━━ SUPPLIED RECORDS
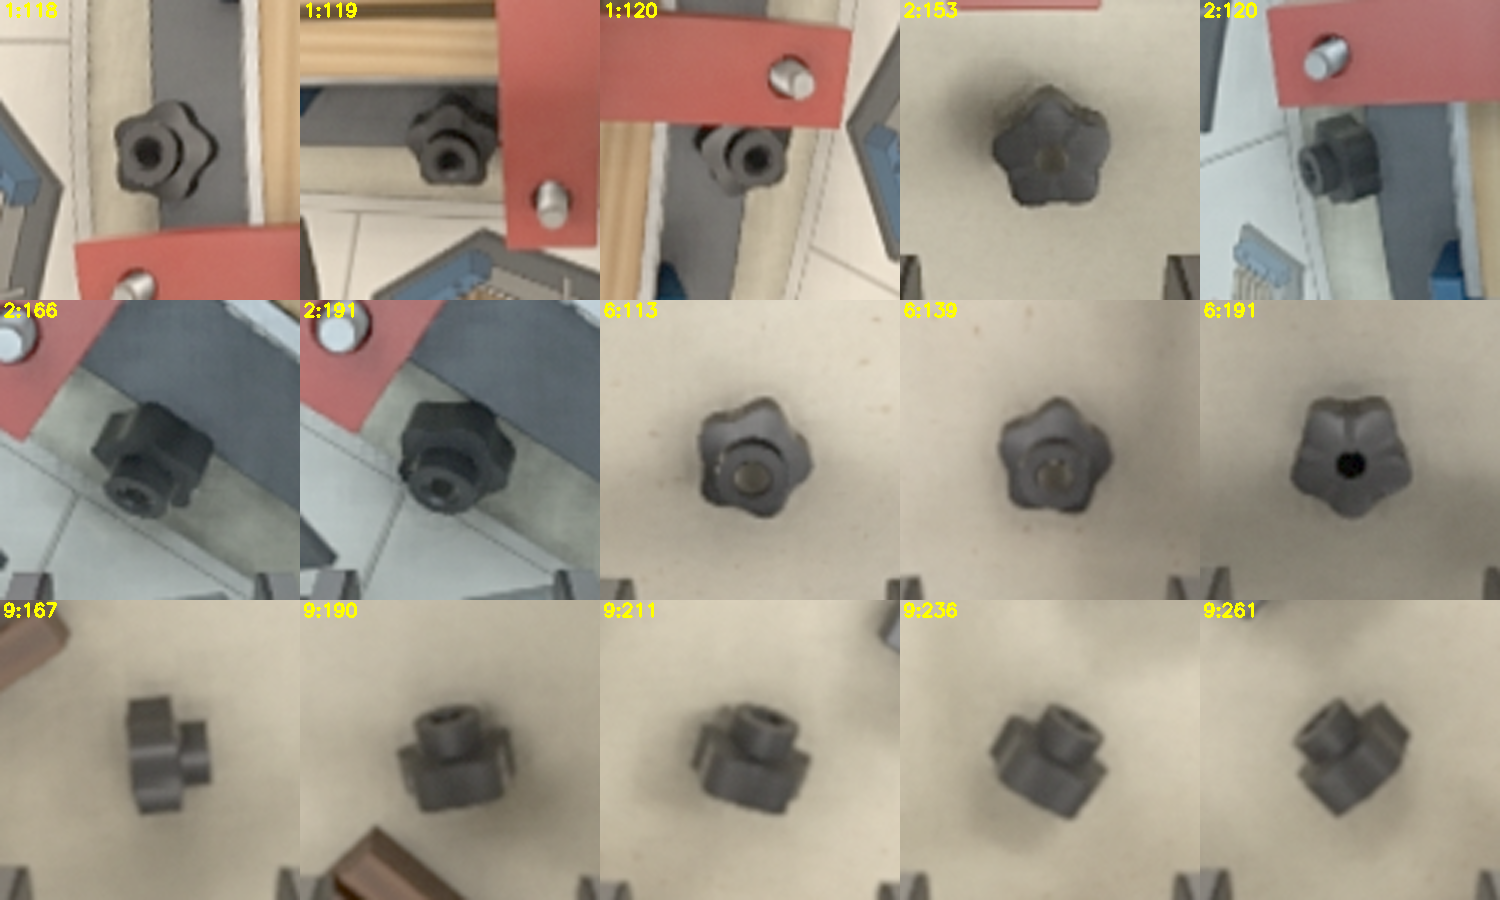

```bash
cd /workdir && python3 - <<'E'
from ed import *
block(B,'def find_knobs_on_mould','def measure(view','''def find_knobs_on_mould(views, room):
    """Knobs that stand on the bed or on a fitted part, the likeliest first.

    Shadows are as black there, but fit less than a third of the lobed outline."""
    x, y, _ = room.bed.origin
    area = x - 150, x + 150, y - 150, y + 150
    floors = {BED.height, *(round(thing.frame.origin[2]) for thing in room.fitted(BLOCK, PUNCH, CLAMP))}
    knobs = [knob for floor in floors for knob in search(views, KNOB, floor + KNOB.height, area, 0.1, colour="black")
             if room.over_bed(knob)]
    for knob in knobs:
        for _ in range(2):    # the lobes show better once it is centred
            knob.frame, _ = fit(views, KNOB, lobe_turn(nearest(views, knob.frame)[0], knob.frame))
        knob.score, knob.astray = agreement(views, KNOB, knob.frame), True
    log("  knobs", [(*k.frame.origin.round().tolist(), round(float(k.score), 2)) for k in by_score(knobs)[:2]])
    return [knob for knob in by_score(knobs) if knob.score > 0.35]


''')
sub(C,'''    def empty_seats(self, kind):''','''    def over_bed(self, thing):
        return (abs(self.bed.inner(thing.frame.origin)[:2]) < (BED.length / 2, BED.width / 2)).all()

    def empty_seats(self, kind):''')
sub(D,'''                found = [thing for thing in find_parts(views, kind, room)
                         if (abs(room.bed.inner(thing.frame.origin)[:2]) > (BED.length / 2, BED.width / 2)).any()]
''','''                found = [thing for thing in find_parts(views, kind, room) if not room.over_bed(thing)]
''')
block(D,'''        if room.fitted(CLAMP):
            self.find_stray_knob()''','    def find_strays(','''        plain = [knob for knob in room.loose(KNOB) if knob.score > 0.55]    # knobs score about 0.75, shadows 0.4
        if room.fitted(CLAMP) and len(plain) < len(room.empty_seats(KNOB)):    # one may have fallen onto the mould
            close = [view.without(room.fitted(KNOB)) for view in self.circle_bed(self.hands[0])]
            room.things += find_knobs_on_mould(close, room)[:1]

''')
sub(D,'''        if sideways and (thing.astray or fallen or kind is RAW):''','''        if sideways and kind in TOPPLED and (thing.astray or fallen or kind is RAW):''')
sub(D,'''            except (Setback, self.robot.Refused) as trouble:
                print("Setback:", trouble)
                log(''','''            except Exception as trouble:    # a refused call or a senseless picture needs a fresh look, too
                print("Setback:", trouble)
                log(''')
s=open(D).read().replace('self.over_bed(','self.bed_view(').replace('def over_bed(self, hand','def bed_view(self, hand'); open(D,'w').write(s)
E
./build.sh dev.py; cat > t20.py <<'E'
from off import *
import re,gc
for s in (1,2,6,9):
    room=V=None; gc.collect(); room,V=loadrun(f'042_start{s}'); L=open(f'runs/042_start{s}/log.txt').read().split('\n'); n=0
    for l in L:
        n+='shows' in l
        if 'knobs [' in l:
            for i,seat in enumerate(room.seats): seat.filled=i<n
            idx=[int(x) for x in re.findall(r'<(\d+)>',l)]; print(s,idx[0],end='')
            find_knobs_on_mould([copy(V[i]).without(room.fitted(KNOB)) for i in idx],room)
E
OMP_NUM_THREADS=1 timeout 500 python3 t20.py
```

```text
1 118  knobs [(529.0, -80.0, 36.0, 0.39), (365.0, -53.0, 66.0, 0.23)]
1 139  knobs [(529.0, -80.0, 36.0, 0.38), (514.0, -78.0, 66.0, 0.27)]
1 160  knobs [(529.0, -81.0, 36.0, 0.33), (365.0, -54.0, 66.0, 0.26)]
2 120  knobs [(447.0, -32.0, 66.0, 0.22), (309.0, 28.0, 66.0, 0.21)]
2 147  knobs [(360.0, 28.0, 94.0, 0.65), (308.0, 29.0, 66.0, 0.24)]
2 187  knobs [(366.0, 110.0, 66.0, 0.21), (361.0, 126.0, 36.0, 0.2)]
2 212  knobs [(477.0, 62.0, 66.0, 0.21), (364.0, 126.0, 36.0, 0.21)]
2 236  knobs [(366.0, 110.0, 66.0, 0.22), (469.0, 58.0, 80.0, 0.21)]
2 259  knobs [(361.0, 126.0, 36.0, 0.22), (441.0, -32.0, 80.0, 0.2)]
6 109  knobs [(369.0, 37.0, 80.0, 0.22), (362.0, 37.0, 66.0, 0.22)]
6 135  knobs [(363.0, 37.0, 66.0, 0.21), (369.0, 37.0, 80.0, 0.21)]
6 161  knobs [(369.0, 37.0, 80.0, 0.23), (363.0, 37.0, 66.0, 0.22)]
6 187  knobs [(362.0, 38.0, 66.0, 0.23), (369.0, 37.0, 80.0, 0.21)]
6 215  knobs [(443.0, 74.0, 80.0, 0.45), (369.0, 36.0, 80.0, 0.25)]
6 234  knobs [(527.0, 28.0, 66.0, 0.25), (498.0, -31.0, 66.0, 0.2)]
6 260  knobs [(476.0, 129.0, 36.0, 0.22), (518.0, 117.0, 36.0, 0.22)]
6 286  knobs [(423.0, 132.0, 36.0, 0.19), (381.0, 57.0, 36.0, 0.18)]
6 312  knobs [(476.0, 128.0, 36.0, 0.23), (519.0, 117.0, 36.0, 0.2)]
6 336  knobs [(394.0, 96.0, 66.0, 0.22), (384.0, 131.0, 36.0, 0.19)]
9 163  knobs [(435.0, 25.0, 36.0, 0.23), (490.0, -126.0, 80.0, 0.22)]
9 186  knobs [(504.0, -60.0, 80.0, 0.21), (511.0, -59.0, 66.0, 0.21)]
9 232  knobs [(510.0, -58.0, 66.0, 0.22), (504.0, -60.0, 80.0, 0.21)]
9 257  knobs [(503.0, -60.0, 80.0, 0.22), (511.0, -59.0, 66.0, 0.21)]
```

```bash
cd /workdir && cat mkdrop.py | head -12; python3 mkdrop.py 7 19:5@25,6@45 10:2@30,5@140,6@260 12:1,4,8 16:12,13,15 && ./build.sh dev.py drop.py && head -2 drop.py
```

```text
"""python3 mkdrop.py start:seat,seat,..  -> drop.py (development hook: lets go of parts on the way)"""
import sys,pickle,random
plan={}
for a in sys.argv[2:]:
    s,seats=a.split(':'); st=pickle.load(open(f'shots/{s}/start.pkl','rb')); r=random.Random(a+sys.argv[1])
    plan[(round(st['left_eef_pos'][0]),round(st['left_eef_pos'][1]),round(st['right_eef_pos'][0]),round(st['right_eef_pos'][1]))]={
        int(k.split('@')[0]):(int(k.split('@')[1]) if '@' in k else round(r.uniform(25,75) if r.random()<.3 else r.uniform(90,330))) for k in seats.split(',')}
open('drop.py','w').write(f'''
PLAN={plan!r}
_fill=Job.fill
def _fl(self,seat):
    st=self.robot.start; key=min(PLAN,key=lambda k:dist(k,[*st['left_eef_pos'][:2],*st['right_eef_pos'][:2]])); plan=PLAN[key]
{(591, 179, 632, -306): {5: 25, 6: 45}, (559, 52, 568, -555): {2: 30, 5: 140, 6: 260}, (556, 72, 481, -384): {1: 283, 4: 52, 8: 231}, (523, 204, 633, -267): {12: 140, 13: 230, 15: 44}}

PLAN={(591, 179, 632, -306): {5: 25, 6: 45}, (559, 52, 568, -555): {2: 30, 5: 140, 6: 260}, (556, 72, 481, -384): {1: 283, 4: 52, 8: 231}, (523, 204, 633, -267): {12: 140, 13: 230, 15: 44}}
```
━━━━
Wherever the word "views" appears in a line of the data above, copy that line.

block(B,'def find_knobs_on_mould','def measure(view','''def find_knobs_on_mould(views, room):
    knobs = [knob for floor in floors for knob in search(views, KNOB, floor + KNOB.height, area, 0.1, colour="black")
            knob.frame, _ = fit(views, KNOB, lobe_turn(nearest(views, knob.frame)[0], knob.frame))
        knob.score, knob.astray = agreement(views, KNOB, knob.frame), True
sub(D,'''                found = [thing for thing in find_parts(views, kind, room)
''','''                found = [thing for thing in find_parts(views, kind, room) if not room.over_bed(thing)]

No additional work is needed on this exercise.